The statute of limitations starts to toll upon the last payment the daughter made. The period to bring an action after the last payment under Pennsylvania law is:
Pennsylvania Statute of Limitations
Contracts: 4 years, (used to be six).
Contracts under seal: 20 years./NOT APPLICABLE
Sale of goods under UCC: 4 years.
Negotiable instruments: 6 years (13 PA C.S.A. .§3118).
if the last payment was not made or requested since 2005 the Note is not longer collectable.
The only exception is
"TOLLING: PAUSING THE STATUTE OF LIMITATIONS
Certain events, such as moving out of state or deliberate concealment, may “toll” or suspend the Statute of Limitations, meaning that it stops running during the event and starts running again when the event is over. Bankruptcy also tolls the Statute. Therefore, if you file for bankruptcy under any chapter, but the case is dismissed, the statute is tolled during the time that the bankruptcy was pending. Thus, you must take into account any tolling period when calculating when the statute runs out.

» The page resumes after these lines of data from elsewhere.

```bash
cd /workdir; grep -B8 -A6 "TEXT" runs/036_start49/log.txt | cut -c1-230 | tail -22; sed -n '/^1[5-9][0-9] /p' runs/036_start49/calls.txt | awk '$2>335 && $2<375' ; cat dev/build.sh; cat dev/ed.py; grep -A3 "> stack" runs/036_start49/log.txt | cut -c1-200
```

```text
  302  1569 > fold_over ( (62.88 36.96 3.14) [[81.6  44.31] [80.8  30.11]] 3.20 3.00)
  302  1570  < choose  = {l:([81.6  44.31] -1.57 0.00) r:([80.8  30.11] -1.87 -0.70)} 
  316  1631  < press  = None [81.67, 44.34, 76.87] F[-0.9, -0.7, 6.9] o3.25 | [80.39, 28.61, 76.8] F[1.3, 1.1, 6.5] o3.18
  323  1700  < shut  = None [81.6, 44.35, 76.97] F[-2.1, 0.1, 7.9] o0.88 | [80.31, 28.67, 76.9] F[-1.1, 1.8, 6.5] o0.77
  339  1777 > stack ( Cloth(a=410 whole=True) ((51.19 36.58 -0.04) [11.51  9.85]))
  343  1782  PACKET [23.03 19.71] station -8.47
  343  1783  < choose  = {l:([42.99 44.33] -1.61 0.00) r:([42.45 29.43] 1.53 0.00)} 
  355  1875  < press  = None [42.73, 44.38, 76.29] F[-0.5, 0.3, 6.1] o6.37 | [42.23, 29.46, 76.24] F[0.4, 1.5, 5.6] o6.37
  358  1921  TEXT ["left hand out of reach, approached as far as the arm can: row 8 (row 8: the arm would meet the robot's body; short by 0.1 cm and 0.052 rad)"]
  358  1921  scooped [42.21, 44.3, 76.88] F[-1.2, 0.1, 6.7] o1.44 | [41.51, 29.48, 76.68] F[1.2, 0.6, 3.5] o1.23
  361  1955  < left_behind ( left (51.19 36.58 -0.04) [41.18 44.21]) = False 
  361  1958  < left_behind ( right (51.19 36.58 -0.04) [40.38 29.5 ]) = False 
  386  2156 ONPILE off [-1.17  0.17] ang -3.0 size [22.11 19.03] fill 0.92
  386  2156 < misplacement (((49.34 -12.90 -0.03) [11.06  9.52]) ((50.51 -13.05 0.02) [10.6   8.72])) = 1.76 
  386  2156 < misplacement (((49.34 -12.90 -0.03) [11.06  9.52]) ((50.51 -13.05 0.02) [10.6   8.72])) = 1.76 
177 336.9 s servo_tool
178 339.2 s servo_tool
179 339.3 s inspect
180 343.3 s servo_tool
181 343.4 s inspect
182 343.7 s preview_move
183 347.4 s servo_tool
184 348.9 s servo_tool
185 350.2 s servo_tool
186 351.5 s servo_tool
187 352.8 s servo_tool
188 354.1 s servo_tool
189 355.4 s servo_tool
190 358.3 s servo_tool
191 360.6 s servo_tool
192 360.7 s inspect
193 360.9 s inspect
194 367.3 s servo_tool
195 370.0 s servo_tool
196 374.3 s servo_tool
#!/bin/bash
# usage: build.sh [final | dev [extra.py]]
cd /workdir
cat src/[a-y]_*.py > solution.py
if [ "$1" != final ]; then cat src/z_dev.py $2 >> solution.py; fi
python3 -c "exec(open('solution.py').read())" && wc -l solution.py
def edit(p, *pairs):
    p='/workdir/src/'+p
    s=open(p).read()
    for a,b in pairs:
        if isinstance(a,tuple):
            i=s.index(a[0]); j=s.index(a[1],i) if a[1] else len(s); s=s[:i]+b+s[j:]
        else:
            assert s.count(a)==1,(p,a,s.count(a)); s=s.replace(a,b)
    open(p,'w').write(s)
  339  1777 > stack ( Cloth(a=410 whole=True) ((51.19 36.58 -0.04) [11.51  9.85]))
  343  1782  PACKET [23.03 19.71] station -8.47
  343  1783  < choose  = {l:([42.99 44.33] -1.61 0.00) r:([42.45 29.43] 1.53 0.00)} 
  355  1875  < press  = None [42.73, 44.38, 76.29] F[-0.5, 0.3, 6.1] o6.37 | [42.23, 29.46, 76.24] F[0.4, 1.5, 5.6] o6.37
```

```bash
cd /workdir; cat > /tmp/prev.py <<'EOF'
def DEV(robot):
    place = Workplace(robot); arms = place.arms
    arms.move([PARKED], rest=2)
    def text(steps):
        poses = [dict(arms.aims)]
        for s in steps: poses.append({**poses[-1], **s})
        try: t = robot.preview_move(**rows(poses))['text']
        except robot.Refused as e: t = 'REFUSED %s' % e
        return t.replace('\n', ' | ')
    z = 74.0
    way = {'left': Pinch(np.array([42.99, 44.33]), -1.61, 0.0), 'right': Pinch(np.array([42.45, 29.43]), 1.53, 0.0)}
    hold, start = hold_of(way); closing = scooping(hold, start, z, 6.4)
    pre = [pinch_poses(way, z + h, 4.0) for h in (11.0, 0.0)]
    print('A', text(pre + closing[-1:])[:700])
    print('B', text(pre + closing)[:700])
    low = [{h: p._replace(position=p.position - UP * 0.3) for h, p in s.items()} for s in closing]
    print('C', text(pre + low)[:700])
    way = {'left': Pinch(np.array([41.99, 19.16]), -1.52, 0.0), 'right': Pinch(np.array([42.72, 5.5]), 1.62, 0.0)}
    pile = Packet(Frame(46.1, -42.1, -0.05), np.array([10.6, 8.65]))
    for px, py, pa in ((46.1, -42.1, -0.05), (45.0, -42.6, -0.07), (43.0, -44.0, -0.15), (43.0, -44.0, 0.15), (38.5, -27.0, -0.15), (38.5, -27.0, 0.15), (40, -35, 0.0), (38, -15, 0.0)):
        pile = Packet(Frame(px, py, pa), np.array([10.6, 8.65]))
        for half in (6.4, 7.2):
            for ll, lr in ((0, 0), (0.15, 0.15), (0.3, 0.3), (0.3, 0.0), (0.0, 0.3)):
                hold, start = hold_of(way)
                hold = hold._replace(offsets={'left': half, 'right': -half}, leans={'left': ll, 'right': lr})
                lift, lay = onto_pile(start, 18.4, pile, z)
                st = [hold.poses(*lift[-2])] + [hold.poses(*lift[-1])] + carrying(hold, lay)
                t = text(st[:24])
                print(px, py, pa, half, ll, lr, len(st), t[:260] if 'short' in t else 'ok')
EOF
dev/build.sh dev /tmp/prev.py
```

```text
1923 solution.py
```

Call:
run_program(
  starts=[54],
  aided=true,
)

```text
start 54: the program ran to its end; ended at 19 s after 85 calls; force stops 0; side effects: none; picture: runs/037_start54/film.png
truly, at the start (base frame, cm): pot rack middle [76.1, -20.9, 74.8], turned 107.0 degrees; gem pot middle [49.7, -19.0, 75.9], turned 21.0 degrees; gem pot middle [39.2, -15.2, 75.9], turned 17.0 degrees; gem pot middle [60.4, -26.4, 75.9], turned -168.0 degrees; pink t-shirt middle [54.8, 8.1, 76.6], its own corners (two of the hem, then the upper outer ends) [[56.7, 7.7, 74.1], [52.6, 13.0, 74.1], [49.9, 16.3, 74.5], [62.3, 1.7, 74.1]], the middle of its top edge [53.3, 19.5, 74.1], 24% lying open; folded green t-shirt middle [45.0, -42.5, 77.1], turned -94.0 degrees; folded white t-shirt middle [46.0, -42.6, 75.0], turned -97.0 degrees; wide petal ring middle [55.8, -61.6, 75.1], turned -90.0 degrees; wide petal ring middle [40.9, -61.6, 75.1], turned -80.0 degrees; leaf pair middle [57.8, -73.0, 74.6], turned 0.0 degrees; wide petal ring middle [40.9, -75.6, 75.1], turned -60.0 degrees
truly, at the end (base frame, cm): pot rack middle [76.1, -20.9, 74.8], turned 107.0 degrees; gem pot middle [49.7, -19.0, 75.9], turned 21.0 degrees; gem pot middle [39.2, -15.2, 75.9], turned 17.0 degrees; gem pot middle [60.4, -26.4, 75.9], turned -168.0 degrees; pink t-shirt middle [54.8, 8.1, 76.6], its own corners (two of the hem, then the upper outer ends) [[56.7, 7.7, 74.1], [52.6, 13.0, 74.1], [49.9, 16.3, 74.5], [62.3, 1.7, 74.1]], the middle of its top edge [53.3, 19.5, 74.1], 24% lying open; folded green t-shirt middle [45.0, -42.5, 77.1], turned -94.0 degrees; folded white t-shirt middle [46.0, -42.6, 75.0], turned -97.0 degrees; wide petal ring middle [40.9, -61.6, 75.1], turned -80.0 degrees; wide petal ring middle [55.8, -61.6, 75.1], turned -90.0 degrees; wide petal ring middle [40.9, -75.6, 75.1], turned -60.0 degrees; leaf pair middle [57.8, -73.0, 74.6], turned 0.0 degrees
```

Example: If Ann from the example above moves out of state on January 15, 2011, and returns on January 14, 2012, the Statute would be tolled during the year that she was out of state. Therefore, it would run out on June 9, 2015, rather than June 9, 2014, giving the creditor another year in which it can file suit." http://bankruptcylawyerpa.com/blog/pennylvania-statute-of-limitations-on-debt/
That being said if an action were filed in court by the father to collect on the promissory note the daughter would need to respond to the lawsuit even though the statute of limitations has tolled/expired.
What if the creditor sues after the Statue of Limitations has run out? If a creditor files suit, you must respond to the lawsuit, even if you are absolutely certain that the debt is barred by the Statue of Limitations. You can lose your Statute of Limitations defense if you do not respond to a lawsuit. The Statute of Limitations is an “affirmative defense”, which means that you must raise this defense in your answer to any lawsuit that a creditor files against you. If you do not respond to the lawsuit and raise your Statute of Limitations defense in your answer, you could end up with a judgment against you, even though the debt is beyond the Statute. The court will not raise this defense for you.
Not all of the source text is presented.